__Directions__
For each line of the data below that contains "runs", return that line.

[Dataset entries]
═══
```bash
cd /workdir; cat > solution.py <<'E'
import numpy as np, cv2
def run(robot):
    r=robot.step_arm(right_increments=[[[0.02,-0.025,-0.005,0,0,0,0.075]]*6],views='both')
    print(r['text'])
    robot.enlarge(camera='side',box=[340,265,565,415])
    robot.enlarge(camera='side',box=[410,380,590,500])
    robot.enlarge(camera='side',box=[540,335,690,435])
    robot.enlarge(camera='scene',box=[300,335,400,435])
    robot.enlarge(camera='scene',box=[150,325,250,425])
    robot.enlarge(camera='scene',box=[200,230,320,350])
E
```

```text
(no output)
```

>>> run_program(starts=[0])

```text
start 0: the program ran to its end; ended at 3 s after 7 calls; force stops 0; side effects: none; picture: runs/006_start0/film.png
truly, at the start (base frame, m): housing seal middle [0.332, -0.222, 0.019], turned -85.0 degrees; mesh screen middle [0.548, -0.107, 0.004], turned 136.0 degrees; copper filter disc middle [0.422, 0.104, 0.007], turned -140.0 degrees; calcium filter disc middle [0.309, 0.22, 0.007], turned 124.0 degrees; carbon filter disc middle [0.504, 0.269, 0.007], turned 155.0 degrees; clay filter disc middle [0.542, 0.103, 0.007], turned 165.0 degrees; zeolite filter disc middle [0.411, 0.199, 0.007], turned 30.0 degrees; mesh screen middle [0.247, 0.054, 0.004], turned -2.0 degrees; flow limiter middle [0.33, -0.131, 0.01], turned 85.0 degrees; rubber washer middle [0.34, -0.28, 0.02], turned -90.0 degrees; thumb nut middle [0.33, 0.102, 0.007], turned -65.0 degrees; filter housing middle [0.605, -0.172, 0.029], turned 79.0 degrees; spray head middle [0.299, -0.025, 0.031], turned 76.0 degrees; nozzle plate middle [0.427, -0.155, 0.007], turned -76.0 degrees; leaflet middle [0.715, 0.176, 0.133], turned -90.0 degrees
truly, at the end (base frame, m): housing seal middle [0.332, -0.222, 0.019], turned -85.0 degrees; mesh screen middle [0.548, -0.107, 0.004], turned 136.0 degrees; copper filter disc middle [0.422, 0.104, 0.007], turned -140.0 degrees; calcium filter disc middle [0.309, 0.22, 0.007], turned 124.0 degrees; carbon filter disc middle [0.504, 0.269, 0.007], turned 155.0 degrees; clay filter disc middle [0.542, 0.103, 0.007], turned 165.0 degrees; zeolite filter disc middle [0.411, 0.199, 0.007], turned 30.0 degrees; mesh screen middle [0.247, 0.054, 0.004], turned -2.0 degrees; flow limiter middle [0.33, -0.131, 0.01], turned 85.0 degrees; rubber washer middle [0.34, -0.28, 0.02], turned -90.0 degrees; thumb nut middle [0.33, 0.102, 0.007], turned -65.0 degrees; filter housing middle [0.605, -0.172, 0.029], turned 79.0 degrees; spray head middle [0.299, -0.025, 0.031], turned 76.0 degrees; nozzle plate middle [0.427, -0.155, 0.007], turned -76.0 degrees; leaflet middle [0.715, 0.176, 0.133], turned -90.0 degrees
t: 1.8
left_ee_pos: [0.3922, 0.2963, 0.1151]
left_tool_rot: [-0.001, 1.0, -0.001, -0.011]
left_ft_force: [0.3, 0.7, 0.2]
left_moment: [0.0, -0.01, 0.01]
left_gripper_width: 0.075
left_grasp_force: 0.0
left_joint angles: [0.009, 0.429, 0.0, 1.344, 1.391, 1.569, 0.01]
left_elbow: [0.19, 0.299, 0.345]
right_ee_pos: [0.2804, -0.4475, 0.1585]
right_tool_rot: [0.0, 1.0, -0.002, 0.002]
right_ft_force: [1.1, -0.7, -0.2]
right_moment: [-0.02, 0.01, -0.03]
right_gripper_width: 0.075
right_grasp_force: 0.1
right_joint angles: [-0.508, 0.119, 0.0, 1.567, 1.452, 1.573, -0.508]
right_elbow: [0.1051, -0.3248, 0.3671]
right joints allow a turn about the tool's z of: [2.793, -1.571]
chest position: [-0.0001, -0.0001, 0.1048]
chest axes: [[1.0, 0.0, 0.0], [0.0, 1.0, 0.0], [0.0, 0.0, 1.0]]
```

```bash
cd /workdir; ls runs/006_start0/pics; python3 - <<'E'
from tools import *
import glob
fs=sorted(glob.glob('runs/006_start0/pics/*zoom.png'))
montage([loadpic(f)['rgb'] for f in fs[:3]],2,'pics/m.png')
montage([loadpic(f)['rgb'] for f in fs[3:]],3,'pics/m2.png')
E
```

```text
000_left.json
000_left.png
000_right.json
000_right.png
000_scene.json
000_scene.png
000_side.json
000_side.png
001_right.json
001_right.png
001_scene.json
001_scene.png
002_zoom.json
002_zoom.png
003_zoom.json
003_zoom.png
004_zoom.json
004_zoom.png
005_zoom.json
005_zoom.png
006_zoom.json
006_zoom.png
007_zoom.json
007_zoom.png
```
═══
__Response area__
start 0: the program ran to its end; ended at 3 s after 7 calls; force stops 0; side effects: none; picture: runs/006_start0/film.png
cd /workdir; ls runs/006_start0/pics; python3 - <<'E'
fs=sorted(glob.glob('runs/006_start0/pics/*zoom.png'))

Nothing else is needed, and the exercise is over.